Zehn Jahre hat Ramelow auf den Einzug in die Staatskanzlei hingearbeitet, in den Koalitionsverhandlungen kam er SPD und Grünen weit entgegen. „Er ist ja gar kein typischer Linker“, meint beruhigend SPD-Landeschef Andreas Bausewein. Und doch erlebt Ramelow im Landtag erst noch einen kleinen „Wahlkrimi“, wie er selbst sagt: Im ersten Wahlgang fehlt ihm eine Stimme, erst im zweiten Durchgang erhält er dann 46 von 90 gültigen Stimmen - genauso viele Abgeordnete hat die Koalition.
Offenbar hat sich in der Opposition ein Abgeordneter enthalten, ein weiterer gibt zweimal einen ungültigen Wahlzettel ab. Ein AfD-Abgeordneter bekennt sich dazu. Die CDU hatte keinen Gegenkandidaten benannt, weil sie fürchtete, sonst eine Debatte um die Zusammenarbeit mit der neuen AfD-Fraktion loszutreten.
Die CDU sagt eine kurze Haltbarkeit voraus
Die Stimmung bleibt angespannt, auch wenn Ramelow zu Fairness und Respekt aufruft. CDU-Fraktionschef Mike Mohring sagt voraus, die Koalition werde nicht die gesamte Wahlperiode halten, bislang seien alle Dreier-Bündnisse in Landtagen rasch wieder geplatzt.
Doch Ramelow und seine Koalitionspartner stürzen sich gleich in die Arbeit. Kaum sind die Ernennungsurkunden für die Minister überreicht - vier stellen die Linken, drei die SPD, zwei die Grünen - beginnt schon die erste Kabinettssitzung. Die Zeit drängt, der Landeshaushalt für 2015 steht noch aus.

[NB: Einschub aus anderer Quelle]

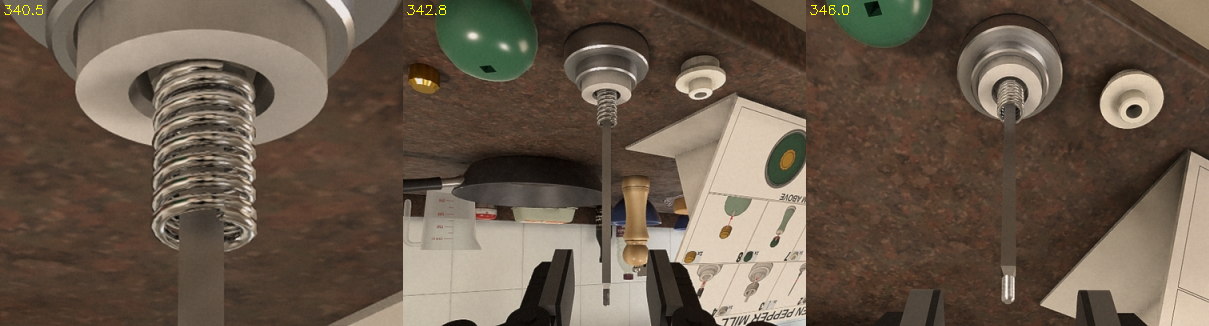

Geht es auch um die Bundesebene?
Die Regierung weiß, wie streng das Thüringer Experiment bundesweit beobachtet wird. Führende Unions-Politiker sind misstrauisch, ob SPD, Linke und Grüne nicht doch heimlich an einer solchen Koalition auch auf Bundesebene arbeiten - die Hürden, die die SPD jetzt benennt, sind keineswegs unverrückbar.
Doch wegen der derzeitigen außenpolitischen Differenzen hofft die SPD-Spitze alle Spekulationen um ein solches Bündnis auf Bundesebene zerstreuen zu können. Das aber will die Union der SPD nicht durchgehen lassen, offen stellt sie jetzt die Glaubwürdigkeit von Vizekanzler Gabriel in Frage. Auch die Linke spielt nicht mit, sie drängt die SPD zur Zusammenarbeit im Bund: „Es müssen Gespräche beginnen“, meinte Gysi. Für die Linke scheint plötzliches vieles möglich: Wer hätte sich 1990 vorstellen können, überlegt der Linken-Fraktionschef, dass jetzt ein Linker ein Bundesland regiert?